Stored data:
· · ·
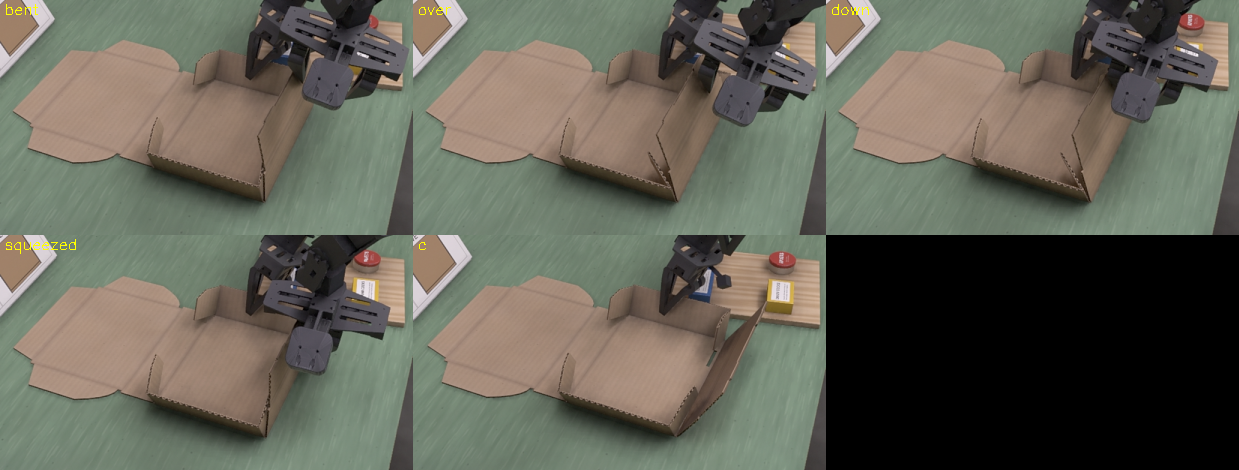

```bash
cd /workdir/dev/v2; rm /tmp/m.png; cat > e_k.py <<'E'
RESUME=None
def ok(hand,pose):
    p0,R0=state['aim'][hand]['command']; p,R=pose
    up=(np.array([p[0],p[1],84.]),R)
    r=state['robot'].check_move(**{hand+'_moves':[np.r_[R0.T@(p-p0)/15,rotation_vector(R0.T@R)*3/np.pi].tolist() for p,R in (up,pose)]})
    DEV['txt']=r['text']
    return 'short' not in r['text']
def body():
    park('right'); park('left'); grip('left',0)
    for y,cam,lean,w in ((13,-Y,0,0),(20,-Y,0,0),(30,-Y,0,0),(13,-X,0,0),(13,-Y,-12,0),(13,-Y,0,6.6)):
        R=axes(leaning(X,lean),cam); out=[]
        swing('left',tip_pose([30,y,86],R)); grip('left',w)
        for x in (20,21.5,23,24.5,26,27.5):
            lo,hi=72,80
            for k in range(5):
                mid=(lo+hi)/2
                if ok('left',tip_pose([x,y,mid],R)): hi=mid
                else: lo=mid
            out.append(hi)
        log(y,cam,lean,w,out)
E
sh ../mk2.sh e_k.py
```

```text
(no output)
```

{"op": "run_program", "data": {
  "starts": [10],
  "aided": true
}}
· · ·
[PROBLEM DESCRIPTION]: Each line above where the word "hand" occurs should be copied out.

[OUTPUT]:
def ok(hand,pose):
    p0,R0=state['aim'][hand]['command']; p,R=pose
    r=state['robot'].check_move(**{hand+'_moves':[np.r_[R0.T@(p-p0)/15,rotation_vector(R0.T@R)*3/np.pi].tolist() for p,R in (up,pose)]})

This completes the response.